他在此地多久了,方才的一切是否都已撞见。辰霜望着这不速之客,疑云密布,克制了杀意,他并不上前回应,只是收起了掌中的毒,嘲讽道:
“贵人在我厢房内偷窥,怕不是君子所为吧。”
崔焕之闻言一跃从书桌上着地,向辰霜走去,笑得肆意,回道:
“是我先入的房,这厢房自然是属于我的。你……难道是在恼我窥得,你和他搂搂抱抱,亲亲我我?还是……”崔焕之顿了一顿,探寻的目光落在辰霜被茶水湿透的一大片的胸口,眸色一沉,眼神多了几分轻佻,
“还是在恼我窥你?”
他随即移开目光,大口恣意饮着酒,并不再去看那一片春光。
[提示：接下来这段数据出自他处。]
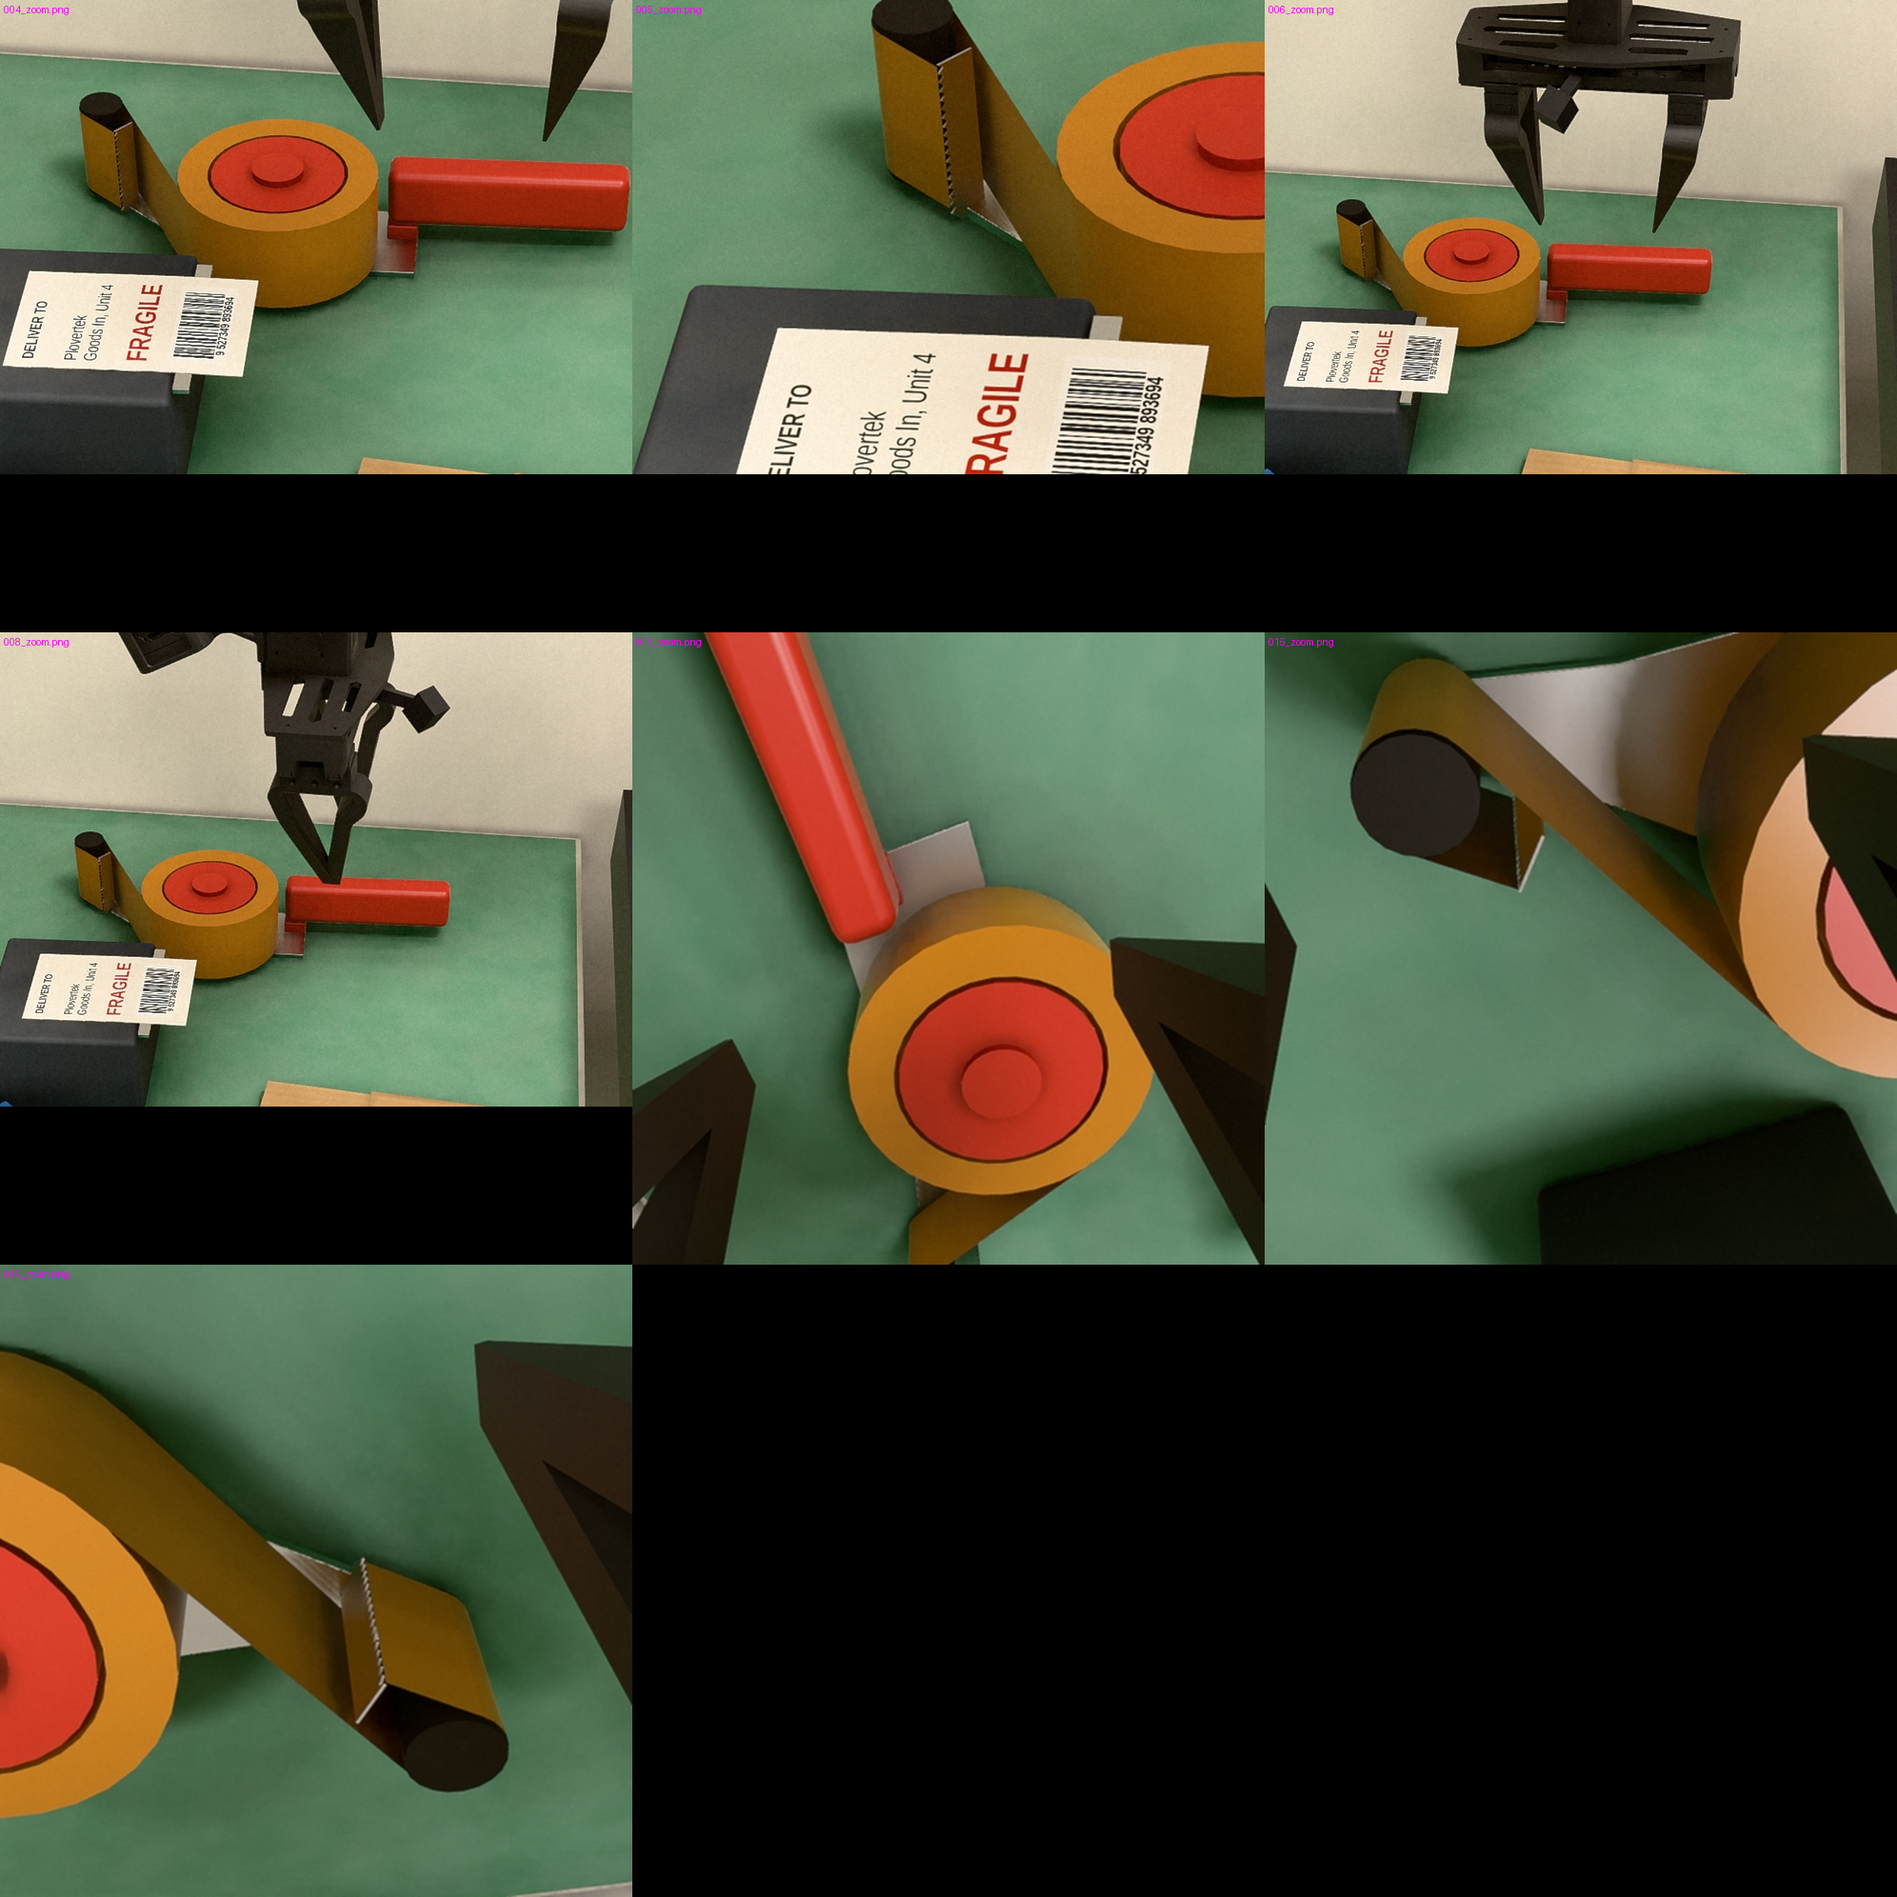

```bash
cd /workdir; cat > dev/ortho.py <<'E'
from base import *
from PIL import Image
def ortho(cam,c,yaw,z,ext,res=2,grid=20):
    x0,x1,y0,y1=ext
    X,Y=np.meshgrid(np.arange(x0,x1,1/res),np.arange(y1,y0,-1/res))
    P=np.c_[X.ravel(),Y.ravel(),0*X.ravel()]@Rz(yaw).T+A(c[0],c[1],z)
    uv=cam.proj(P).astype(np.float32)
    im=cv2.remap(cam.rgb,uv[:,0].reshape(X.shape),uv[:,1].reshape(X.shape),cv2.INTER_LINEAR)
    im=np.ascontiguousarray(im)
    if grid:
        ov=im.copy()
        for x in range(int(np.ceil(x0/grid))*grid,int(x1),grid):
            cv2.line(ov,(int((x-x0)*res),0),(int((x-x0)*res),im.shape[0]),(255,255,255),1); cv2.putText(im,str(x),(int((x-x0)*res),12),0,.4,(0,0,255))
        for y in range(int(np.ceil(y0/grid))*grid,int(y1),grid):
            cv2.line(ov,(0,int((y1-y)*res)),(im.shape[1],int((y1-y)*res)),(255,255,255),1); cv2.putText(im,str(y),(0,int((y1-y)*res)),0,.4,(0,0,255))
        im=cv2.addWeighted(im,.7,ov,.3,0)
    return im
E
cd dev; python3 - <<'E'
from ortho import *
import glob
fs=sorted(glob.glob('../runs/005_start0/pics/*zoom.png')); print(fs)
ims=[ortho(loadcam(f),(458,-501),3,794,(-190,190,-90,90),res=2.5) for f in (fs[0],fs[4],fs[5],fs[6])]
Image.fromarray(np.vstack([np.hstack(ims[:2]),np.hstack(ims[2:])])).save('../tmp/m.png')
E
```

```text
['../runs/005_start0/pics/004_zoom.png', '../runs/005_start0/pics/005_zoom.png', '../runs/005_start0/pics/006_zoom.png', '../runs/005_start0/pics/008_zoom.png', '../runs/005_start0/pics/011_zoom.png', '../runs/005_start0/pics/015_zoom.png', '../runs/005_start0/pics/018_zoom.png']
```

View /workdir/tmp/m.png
说话间便转到他身后,伸出食指挑起辰霜散落在身后的月白色发带,指尖轻挑,在空中绕了几圈,一圈一圈让发带在他食指上缠绕、裹紧,一边自语道:
“想不到,萧长风这个呆子竟有如此情趣。果然是,人不风流枉少年呢。”
辰霜这才注意到胸口那一大片水渍,夏衣多为几层轻纱,被水浸湿后薄透。自觉已被他识破,并不打算多言。她骤然后退了几步,从崔焕之手中迅速抽出了发带,用手护住胸口,目如寒冰说道:
“贵人误会了,萧公子酒醉多时,我不过替他醒酒罢了。”
“哦?我也喝多了醉了,你何不帮我也醒醒酒?”崔焕之望着手中的发带飞速逃脱逝去,修长的手指抓住最后一尾,借力顺势将辰霜拉入怀中。他肌肉紧实的臂弯紧箍住辰霜的腰,眉眼却含情带笑。蟒袍因他用力而散得更开了,已半露出昂阔的胸肌。
辰霜挣脱不得便也不再用力,趁他专注地望着自己并未注意,暗中弹指,神不知鬼不觉,将掌内的粉末弹至了他裸露的肌肤之上,眼神却笑着迎上他□□的目光,道:
“贵人确实醉得不轻,怕是难见明天的太阳了。”
“春宵一刻值千金。有美人入怀,醉生梦死又何妨。你用了什么香粉?”崔焕之借着酒劲探着她的耳后肌肤,忽闻香玉满怀,只觉这香气绝然不同于往日庸脂俗粉,是他从未体会的清幽动人。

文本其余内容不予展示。